Sequence of functions in L^2[-pi,pi]

[iomtt6076]

Homework Statement

Consider the functions $$f_n(x)=e^{inx},n\in\mathbb{Z},-\pi\leq x\leq\pi$$ viewed as points in $$\mathscr{L}^2[-\pi,\pi]$$. Prove that this set of functions is closed and bounded, but not compact.


2. The attempt at a solution
I'm first trying to prove that the set of functions is closed. Let g be a limit point of the set, so given any positive number epsilon, there exists f_n such that $$\|f_n-g\|_2<\sqrt{\epsilon}$$. Squaring both sides, I get on the left hand side

$$2\pi -2\text{Re}\int_{-\pi}^{\pi}g(x)e^{-inx}dx+\int_{-\pi}^{\pi}|g(x)|^2 dx$$

So

$$g\sim\sum\limits_{-\infty}^{\infty}c_n e^{inx}$$

and by Parseval's Theorem,

$$\sum\limits_{-\infty}^{\infty}|c_n|^2 = \frac{1}{2\pi}\int_{-\pi}^{\pi}|g|^2 dx$$

I don't know where to go from here.

 

[Billy Bob]

What would $$\|f_n-f_m\|_2$$ be?

Can you even have a Cauchy sequence?

 

[iomtt6076]

What would $$\|f_n-f_m\|_2$$ be?

Can you even have a Cauchy sequence?

$$\|f_n-f_m\|_2 = 4\pi -\int_{-\pi}^{\pi}e^{i(m-n)x}dx-\int_{-\pi}^{\pi}e^{i(n-m)x}dx$$

so when m and n are different, there exists a positive number less than the expression above. So I would say that no, you can't have a Cauchy sequence and so this shows the set of functions is not compact.

But I'm still having trouble with proving the set is closed.

 

[Billy Bob]

Could show the set is complete as a metric space, hence closed.

Note: I guess technically there are Cauchy sequences, but only the sequences that eventually become constant.

 

[iomtt6076]

Thanks for your help; I have to say though that I don't see how there are sequences that eventually become constant. I can't seem to find a sequence {f_n(x)} that converges to a constant value given any x.

 

[Billy Bob]

I mean a sequence $$(a_1, a_2, a_3,\dots)$$ in X with the property that there exists x in X and an integer N such that for all n>N, a_n=x.

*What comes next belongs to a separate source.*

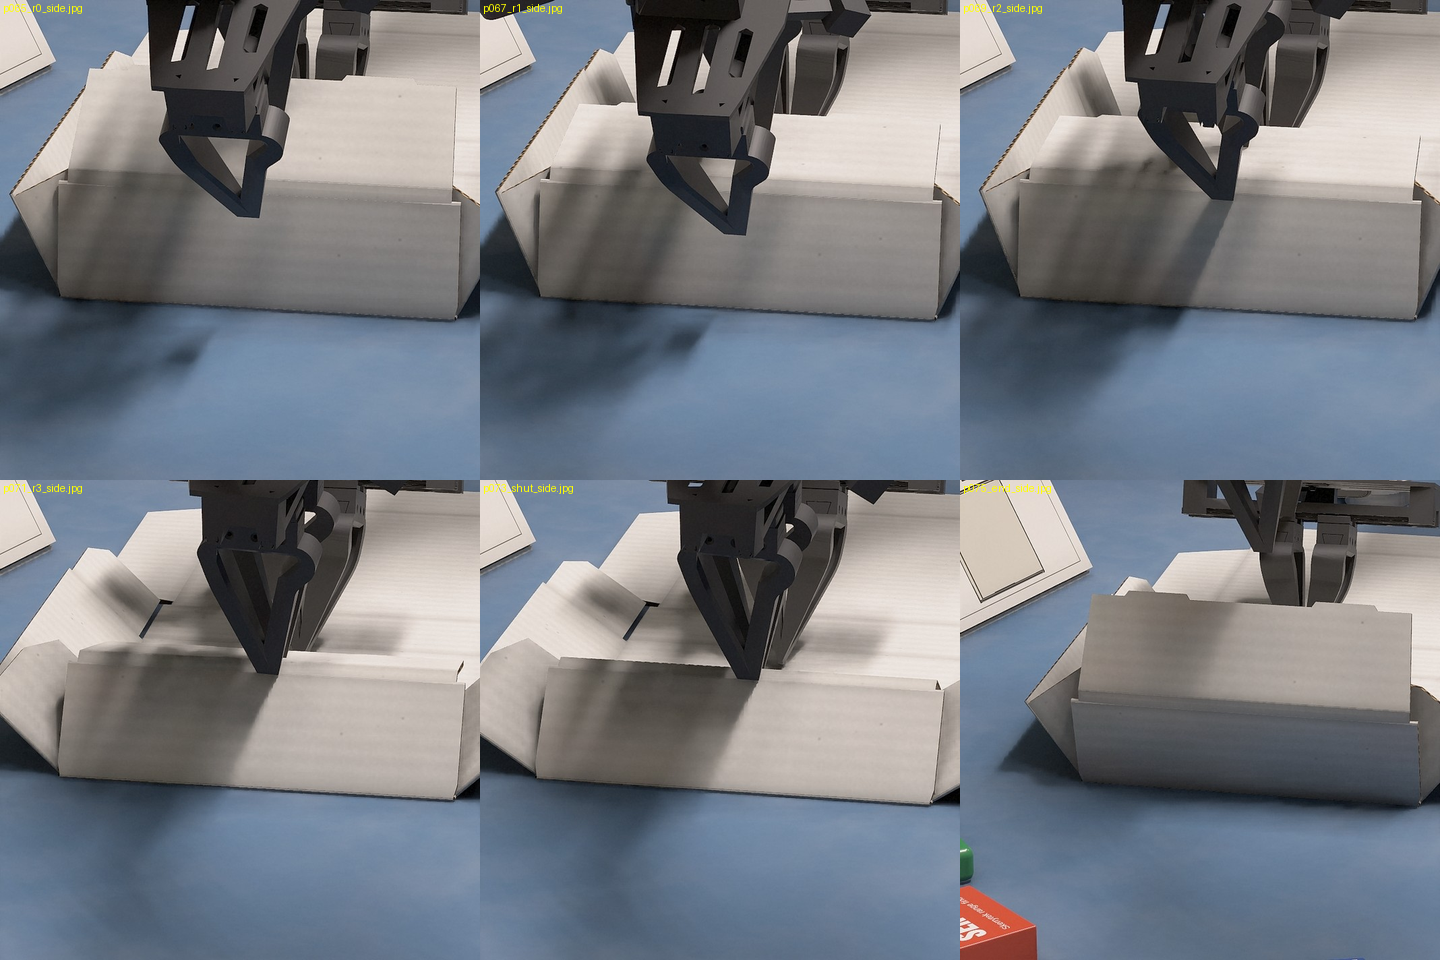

For example, the sequence $$(f_2, f_8, f_8, f_8, f_8,\dots)$$ where all the rest of the "points" (i.e. functions) are f_8

Such a sequence is trivially Cauchy.

 

[iomtt6076]

Okay, thanks again for your assistance.

 

[iomtt6076]

Sorry, just one last question: isn't any subset S of $${\cal L}^2[-\pi,\pi]$$ bounded by the zero function g(x)=0, since for any $$f\in S$$

$$\|f-g\|_2 = \left(\int_{-\pi}^{\pi}|f-g|^2 d\mu\right)^{1/2} = \left(\int_{-\pi}^{\pi}|f|^2 d\mu\right)^{1/2}$$

which by definition is finite?

 

[Billy Bob]

No. Using g=0 is OK, but you would need one constant M such that for all f in S, $$\|f-g\|_2<M$$

Fortunately, in this case it is easy to find such an M, with your g.

 

[Dick]

All of your functions are orthogonal in L^2 and they are all of constant L^2 norm. Aren't you trying to prove the sequence is a closed set? It's a discrete set.

 

[Billy Bob]

$$\|f_n-f_m\|_2 = 4\pi -\int_{-\pi}^{\pi}e^{i(m-n)x}dx-\int_{-\pi}^{\pi}e^{i(n-m)x}dx$$

iomtt6076, I'm just double checking. You do know what $$\int_{-\pi}^{\pi}e^{i(m-n)x}\,dx$$ is, right?